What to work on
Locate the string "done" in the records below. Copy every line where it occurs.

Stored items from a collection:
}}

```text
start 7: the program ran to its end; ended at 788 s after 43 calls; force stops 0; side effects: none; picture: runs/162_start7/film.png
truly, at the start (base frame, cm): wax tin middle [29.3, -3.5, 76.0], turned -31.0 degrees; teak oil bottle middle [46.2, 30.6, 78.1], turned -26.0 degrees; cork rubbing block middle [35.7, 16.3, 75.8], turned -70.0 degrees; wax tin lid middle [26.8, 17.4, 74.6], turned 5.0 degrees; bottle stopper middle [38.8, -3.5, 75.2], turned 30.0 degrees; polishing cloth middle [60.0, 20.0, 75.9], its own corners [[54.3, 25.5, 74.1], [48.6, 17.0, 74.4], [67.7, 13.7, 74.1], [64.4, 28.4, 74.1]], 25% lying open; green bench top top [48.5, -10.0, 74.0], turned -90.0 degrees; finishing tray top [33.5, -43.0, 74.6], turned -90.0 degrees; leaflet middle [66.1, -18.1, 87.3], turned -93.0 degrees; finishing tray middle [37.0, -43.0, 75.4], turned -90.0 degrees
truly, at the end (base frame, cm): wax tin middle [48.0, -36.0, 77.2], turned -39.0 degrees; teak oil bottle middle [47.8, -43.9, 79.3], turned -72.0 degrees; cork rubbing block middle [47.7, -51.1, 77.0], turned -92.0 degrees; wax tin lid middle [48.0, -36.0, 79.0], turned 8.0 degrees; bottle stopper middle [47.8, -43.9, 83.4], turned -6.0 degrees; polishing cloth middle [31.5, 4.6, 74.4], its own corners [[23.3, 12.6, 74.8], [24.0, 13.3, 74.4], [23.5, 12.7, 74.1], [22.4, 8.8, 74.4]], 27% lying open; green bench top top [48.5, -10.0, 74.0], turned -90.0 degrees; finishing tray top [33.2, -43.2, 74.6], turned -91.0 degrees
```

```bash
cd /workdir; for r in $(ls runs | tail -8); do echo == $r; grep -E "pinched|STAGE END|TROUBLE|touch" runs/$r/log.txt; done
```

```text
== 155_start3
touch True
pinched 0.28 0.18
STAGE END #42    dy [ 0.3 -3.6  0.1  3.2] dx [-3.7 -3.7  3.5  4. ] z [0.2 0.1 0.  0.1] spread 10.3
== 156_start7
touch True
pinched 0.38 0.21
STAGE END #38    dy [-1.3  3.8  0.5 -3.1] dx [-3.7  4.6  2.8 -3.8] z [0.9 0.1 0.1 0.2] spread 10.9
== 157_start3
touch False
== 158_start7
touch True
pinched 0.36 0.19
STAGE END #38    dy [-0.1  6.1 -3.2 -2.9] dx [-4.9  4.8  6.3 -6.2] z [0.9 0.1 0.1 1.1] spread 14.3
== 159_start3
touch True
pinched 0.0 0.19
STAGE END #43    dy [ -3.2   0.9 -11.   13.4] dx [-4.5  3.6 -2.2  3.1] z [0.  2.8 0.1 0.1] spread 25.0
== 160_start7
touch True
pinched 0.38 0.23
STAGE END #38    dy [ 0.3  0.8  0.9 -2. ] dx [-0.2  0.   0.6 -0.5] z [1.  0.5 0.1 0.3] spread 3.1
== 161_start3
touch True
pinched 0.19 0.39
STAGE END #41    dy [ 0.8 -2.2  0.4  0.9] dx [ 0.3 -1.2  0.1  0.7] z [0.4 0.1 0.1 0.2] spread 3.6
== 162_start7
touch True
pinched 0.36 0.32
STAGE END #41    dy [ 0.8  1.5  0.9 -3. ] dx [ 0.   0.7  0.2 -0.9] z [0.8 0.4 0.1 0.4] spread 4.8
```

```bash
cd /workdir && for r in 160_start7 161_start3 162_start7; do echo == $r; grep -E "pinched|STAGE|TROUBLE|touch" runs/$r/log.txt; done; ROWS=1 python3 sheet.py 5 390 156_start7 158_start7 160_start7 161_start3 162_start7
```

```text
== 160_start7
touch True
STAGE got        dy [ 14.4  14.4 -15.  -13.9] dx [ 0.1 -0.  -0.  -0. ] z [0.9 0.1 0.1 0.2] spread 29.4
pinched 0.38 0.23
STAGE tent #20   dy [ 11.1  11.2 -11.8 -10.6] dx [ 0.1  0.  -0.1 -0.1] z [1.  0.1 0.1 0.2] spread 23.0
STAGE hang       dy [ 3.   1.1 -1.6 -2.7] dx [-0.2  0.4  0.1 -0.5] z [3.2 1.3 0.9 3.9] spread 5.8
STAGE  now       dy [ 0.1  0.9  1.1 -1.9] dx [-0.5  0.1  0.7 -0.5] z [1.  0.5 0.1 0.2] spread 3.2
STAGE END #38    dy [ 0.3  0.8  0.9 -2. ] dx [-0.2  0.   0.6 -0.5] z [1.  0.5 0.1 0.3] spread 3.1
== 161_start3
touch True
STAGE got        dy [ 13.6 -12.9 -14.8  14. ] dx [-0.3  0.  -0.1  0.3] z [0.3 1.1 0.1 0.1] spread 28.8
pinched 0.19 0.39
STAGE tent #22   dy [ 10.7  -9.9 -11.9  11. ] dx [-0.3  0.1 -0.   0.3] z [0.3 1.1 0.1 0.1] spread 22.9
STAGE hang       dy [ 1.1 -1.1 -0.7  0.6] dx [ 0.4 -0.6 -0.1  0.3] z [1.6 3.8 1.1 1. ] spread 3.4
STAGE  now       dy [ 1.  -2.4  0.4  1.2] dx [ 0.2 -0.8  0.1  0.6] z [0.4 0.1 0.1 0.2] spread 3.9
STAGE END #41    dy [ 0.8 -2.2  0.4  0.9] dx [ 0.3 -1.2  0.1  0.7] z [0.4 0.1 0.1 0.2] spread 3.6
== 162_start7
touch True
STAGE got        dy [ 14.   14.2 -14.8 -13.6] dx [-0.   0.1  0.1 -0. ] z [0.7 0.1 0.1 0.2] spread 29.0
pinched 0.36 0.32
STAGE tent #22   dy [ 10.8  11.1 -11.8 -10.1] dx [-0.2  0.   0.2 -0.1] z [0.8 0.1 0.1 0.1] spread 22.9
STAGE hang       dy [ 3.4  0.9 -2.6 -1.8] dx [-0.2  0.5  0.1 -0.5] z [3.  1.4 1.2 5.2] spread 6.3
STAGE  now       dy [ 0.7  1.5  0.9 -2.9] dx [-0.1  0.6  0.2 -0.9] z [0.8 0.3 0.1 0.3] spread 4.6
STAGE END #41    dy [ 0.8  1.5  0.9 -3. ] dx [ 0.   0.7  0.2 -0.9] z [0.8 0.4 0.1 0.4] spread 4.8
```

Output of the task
cd /workdir; for r in $(ls runs | tail -8); do echo == $r; grep -E "pinched|STAGE END|TROUBLE|touch" runs/$r/log.txt; done
cd /workdir && for r in 160_start7 161_start3 162_start7; do echo == $r; grep -E "pinched|STAGE|TROUBLE|touch" runs/$r/log.txt; done; ROWS=1 python3 sheet.py 5 390 156_start7 158_start7 160_start7 161_start3 162_start7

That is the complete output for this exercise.